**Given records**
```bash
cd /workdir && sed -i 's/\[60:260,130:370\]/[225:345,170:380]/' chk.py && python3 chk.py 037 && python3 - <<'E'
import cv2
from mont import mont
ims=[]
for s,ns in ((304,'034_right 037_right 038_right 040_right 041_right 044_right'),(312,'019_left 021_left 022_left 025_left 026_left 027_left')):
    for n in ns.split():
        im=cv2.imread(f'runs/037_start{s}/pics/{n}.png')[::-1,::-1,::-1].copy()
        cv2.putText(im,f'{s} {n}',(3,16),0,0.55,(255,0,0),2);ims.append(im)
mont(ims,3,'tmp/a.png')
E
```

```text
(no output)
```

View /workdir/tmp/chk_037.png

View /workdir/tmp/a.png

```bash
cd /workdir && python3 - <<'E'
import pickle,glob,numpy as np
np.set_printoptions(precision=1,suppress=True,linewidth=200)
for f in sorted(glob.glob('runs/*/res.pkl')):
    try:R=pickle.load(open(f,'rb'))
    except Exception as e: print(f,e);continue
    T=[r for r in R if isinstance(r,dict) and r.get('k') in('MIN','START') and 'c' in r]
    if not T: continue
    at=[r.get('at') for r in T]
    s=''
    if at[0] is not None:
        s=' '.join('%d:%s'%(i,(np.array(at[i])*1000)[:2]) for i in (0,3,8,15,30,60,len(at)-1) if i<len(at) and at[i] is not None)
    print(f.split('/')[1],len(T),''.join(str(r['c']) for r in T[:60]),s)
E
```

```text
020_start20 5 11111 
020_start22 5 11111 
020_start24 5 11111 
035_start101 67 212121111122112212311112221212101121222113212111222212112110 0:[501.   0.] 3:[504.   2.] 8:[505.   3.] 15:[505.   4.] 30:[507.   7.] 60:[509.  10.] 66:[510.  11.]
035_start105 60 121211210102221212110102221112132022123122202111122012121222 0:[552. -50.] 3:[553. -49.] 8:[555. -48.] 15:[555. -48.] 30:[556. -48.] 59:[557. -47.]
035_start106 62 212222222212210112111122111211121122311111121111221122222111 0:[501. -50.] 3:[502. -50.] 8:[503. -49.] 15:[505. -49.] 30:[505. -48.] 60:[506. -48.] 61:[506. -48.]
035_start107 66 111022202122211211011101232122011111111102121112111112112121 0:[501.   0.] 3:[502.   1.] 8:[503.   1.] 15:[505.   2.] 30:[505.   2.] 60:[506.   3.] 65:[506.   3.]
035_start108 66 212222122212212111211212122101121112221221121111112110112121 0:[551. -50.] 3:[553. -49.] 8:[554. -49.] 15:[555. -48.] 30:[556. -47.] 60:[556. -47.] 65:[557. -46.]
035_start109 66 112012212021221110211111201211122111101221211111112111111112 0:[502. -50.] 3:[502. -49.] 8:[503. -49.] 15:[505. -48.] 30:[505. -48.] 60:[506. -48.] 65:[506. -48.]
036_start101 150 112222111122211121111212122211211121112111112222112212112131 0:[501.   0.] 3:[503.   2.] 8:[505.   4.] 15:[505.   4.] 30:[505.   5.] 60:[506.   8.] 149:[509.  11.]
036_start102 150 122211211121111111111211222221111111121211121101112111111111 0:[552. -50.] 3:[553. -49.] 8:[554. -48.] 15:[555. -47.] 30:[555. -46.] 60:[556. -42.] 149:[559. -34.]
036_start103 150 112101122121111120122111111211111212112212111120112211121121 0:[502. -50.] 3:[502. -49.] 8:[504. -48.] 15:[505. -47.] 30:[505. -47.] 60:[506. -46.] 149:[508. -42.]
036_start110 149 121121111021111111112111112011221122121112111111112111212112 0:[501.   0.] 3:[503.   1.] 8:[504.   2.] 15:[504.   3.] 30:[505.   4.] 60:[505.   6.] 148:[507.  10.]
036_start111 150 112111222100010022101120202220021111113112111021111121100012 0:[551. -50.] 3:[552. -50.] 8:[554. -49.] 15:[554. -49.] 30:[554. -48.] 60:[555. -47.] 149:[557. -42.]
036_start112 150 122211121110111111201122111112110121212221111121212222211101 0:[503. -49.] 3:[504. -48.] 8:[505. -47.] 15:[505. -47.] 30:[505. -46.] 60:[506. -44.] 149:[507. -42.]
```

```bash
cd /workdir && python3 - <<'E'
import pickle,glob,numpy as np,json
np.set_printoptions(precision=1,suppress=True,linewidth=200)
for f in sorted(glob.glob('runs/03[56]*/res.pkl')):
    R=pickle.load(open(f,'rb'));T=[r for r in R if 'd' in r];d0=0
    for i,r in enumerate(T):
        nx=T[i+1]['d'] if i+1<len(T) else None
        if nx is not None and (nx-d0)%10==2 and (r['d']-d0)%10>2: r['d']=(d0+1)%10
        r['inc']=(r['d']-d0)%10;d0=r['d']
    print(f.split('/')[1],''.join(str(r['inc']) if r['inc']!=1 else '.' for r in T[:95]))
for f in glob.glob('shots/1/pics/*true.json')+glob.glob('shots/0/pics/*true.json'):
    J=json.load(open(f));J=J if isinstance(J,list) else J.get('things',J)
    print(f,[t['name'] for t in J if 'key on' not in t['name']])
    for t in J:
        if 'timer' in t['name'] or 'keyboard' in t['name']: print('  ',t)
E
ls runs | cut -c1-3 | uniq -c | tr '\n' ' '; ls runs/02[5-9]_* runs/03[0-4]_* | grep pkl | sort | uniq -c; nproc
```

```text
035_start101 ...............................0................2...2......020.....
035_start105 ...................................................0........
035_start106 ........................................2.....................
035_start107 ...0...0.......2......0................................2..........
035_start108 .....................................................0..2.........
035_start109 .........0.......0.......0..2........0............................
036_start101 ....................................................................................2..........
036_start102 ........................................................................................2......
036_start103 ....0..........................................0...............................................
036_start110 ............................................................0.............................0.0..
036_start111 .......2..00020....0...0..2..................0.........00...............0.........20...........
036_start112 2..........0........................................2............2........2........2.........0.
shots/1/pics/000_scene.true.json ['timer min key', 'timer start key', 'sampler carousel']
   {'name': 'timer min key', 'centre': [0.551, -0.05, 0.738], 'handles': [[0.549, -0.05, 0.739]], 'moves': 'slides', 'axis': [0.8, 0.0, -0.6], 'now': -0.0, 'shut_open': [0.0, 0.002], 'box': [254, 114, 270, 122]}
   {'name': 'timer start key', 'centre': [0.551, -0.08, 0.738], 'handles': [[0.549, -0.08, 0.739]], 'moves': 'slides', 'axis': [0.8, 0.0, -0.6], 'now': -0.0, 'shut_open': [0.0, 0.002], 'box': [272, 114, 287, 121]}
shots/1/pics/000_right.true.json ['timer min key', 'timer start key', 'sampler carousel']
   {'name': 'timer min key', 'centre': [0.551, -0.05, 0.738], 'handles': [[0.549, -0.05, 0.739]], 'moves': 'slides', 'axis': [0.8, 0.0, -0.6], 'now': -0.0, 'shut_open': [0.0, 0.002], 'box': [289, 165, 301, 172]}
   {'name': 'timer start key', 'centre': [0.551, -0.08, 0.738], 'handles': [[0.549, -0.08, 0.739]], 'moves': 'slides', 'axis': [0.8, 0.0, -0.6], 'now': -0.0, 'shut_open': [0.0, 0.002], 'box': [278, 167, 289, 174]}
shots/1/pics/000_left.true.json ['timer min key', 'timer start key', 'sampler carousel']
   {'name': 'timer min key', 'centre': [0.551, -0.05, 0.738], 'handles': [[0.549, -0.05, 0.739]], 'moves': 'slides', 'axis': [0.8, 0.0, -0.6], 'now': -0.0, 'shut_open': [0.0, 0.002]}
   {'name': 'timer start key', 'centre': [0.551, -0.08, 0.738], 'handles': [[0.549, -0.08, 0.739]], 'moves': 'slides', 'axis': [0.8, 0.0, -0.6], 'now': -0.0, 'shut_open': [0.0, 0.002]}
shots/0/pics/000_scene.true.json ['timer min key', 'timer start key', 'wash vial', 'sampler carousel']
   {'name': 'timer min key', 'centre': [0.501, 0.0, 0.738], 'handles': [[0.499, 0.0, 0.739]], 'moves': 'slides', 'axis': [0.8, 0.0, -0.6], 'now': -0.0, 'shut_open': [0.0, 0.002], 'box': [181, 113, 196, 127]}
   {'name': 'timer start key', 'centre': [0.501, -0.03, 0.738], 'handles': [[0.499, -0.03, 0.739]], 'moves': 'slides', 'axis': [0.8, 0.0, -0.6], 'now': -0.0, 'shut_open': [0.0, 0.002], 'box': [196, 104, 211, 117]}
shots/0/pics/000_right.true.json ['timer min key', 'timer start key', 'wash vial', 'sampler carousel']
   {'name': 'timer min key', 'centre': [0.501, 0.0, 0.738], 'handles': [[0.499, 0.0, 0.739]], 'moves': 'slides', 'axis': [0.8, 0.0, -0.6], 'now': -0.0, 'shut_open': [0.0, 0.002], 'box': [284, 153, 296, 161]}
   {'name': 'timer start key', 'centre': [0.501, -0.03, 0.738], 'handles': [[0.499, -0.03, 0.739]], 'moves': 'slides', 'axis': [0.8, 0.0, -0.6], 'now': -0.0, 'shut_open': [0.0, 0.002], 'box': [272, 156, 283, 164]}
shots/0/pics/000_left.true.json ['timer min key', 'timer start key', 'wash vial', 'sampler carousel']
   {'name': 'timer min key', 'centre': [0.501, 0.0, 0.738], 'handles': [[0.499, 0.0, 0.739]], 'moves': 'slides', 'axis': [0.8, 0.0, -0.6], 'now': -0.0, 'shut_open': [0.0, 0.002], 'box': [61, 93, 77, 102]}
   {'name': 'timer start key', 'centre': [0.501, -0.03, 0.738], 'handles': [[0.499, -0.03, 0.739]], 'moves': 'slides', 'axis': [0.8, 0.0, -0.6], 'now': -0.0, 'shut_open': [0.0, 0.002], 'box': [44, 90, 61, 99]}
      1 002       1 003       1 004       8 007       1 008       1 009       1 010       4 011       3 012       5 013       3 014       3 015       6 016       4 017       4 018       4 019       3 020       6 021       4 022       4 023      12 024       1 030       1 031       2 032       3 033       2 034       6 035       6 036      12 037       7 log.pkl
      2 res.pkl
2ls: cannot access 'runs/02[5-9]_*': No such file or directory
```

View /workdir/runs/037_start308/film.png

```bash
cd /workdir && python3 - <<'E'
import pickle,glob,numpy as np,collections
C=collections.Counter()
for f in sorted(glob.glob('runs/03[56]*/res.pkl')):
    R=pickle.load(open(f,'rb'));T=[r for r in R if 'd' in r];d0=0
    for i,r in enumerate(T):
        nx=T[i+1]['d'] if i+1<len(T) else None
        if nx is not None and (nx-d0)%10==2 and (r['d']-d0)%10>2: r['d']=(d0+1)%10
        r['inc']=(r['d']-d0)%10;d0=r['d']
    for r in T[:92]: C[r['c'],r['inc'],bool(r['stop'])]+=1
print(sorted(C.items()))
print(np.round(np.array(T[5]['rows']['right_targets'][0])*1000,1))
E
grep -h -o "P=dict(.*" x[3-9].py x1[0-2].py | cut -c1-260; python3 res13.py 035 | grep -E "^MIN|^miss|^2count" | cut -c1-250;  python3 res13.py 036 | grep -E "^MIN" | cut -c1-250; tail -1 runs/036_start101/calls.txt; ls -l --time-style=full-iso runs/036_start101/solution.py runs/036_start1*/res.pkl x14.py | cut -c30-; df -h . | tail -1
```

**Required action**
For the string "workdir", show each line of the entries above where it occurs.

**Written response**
cd /workdir && sed -i 's/\[60:260,130:370\]/[225:345,170:380]/' chk.py && python3 chk.py 037 && python3 - <<'E'
View /workdir/tmp/chk_037.png
View /workdir/tmp/a.png
cd /workdir && python3 - <<'E'
cd /workdir && python3 - <<'E'
View /workdir/runs/037_start308/film.png
cd /workdir && python3 - <<'E'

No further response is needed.